December 4th: KRAMPUS, BITCHES!!!!
Because today is the day of the KRAMPUS MOVIE!!!!! WOOOOOT!
Why don’t we have The Krampus? Seriously. When the Americans were cherry picking Christmas traditions from the Europeans, why did they leave out Krampus? Yeah, he’s kinda scary looking, but fucking hell. He serves a purpose! Look at that motherfucker! Do you know why he’s linked to Christmas? He’s what shows up when you’re a bad kid. Not “Santa brings you shitty presents or coal”, not “Santa won’t bring you shit”. Oh no. This bad ass demon thing shows up and beats your ass with birch switches. On Christmas. Yes, Billy. You get an ass whooping for Christmas. What better way to scare kids into not being little shitheads. And in some cultures, Krampus will TAKE YOUR SHITHEAD KIDS AWAY. Yeah, see? Better not pout, better not cry, better not shout, or you’ll never see your family again and you’ll have a sore ass.
So yeah, BRING ON THE KRAMPUS, Americans! Quit being such pussies!
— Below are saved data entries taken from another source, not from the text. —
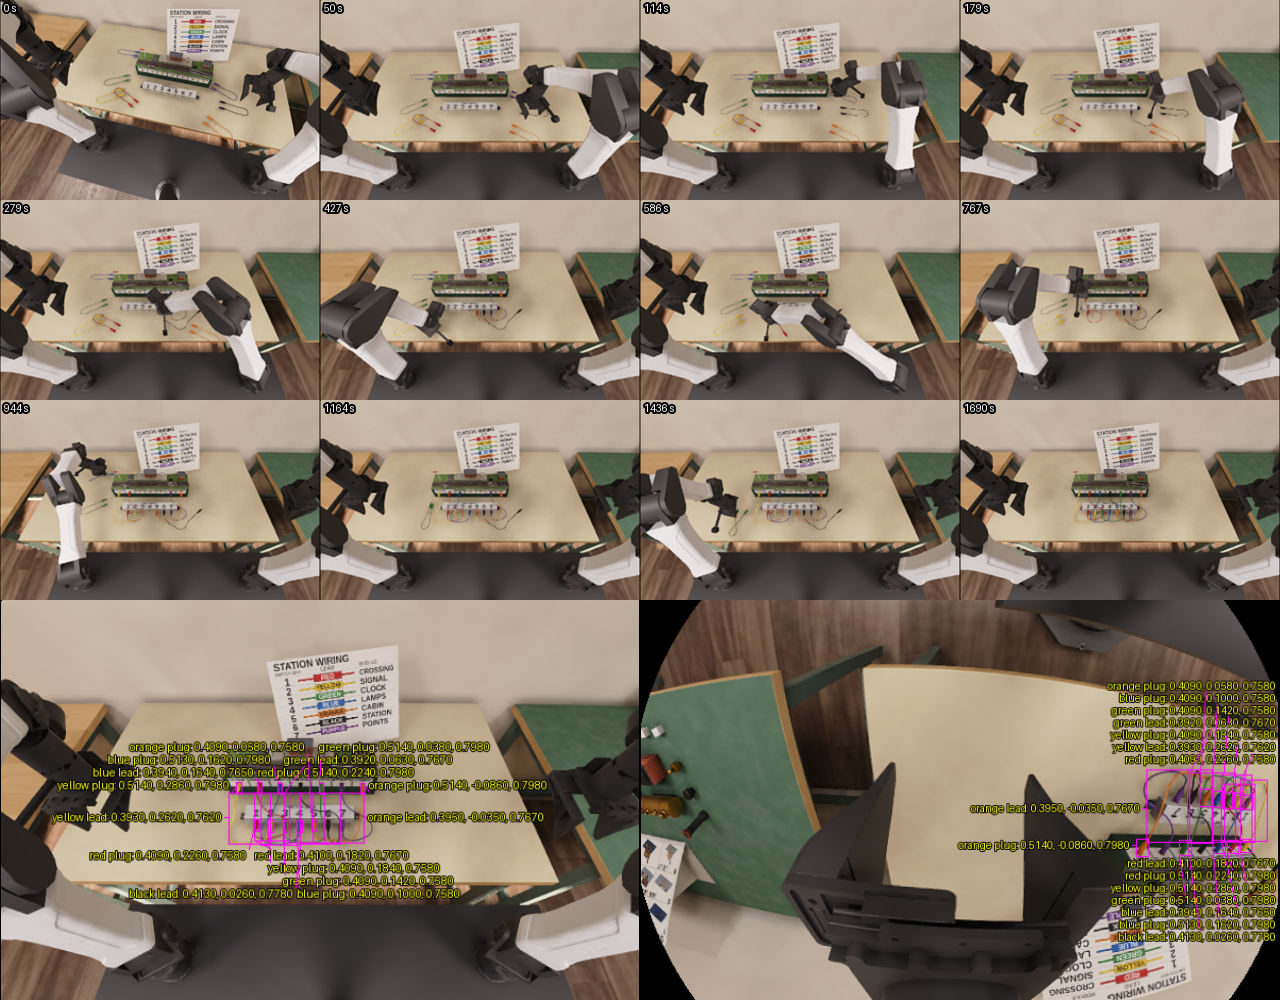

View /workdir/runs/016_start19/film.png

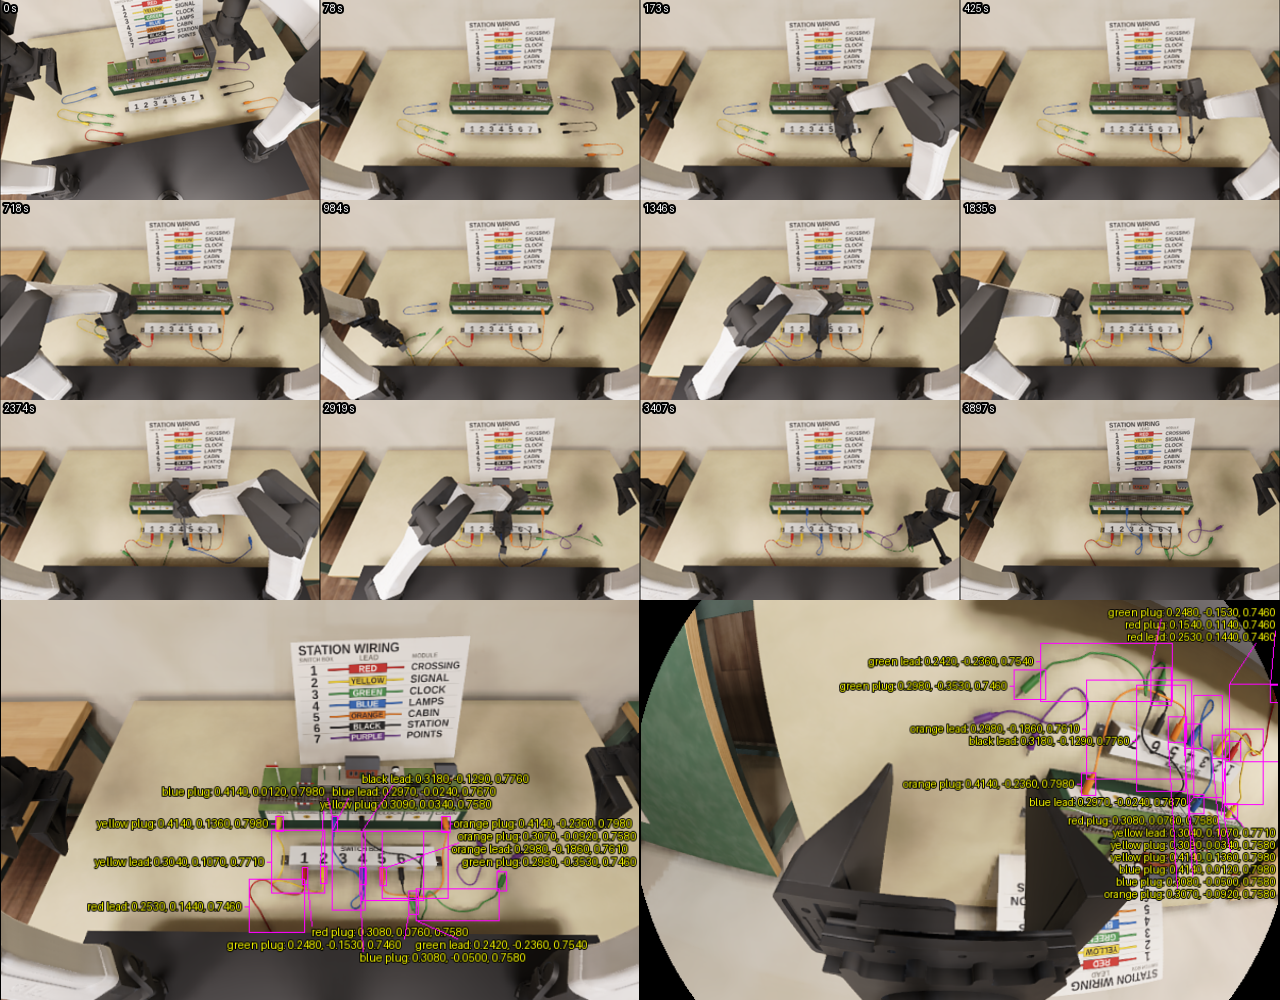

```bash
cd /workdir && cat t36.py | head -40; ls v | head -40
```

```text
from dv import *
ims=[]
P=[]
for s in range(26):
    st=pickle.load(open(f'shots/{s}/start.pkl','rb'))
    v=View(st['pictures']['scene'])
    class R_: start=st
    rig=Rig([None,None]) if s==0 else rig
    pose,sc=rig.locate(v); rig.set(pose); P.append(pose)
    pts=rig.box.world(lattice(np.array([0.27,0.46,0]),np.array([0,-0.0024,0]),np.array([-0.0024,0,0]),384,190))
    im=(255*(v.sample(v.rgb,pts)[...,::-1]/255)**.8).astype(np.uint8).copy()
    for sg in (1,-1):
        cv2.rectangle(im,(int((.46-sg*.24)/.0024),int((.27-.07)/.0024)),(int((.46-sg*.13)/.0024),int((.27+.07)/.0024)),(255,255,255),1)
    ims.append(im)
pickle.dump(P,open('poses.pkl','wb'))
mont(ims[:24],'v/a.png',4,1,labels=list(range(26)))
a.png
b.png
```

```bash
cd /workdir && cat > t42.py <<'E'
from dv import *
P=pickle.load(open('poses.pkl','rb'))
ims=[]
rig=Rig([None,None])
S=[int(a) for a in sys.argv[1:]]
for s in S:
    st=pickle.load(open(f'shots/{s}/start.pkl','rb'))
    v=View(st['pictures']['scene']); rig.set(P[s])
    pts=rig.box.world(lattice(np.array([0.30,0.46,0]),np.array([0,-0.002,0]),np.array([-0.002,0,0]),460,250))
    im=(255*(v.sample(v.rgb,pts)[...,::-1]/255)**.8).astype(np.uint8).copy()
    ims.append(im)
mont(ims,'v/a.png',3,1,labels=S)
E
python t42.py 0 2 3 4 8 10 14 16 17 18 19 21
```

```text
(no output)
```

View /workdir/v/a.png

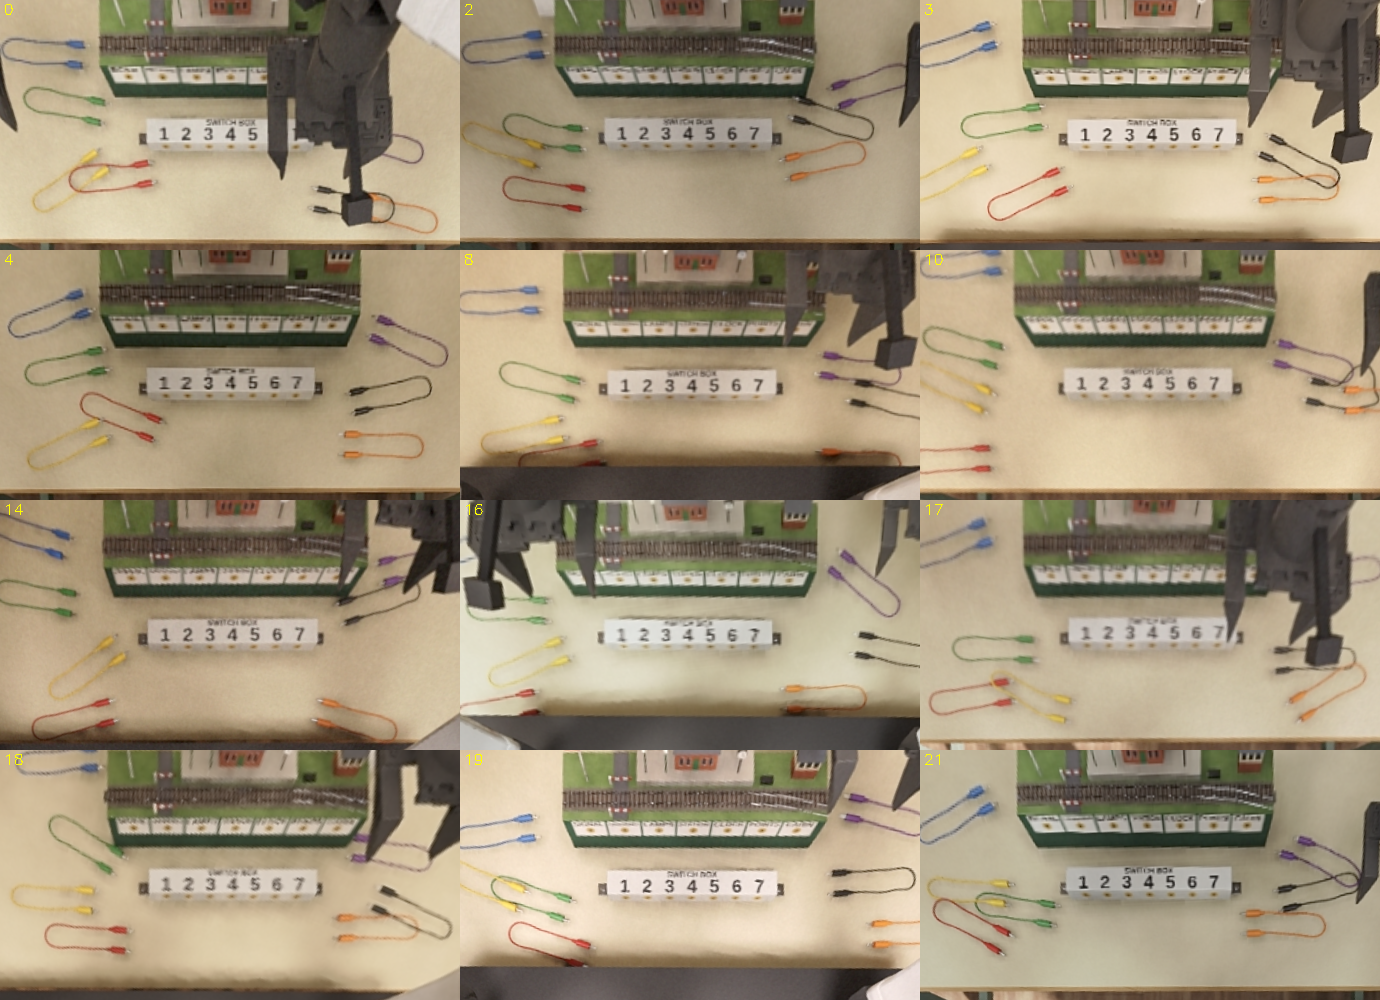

@aelerelean and I have the same Krampus t-shirt. I like it. It’s the Krampus, after all. We wore them for a Christmas party. Where there were children in attendance. The 4 year old angelic (or not, depending on if you ask his mom or me) little boy walked up, poked me in the boob and we had this exchange:
“What’s what guy?”
“He’s the Krampus.”
“what’s Krampus?”
“Well, he travels with Santa and when–”
“I HAVE THREE PENNIES!”
“…Yes you do, buddy.” He takes off.
*note*: don’t give long winded explanations to 4 year olds. But later, he came back and was still intrigued with said Krampus. Again, poke to the tit:
“Who’s that guy?”
“He’s a creature. His name is Krampus” little blue eyes locked on my chest.
“Those two kids are sneaking up on him.” Wow. Smart kid.
“No, he’s stealing those kids because they have been bad. Really bad.”
“Why’s he gots a broom?” poke to the left boob, at which point Dad says “I think he’s found a way to grope boobies without getting caught.”
“Oh, that’s not a broom, those are switches. For spankings. To the naughty kids. Instead of presents from Santa.” Kid thinks hard for a couple of seconds and says, quite matter of factly:
“I’m not going to see him, because I’m a good boy.”
“Yes you are, little guy. You are a good boy.” He thinks on it a little more then runs off to play. I swear it was the CUTEST THING EVAR! Smartest damn 4 year old I ever saw.
Another friend was given Baby’s First Mythos so that he may indoctrinate his young ‘uns (4 and 7). I asked him if he really would read them those stories and got a very excited “YES! Of course I will!” I approve. If either one of them goes to school and says “No, I is not for ‘Ink’, I is for INNSMOUTH” I might just fall over in a faint from the absolute cuteness.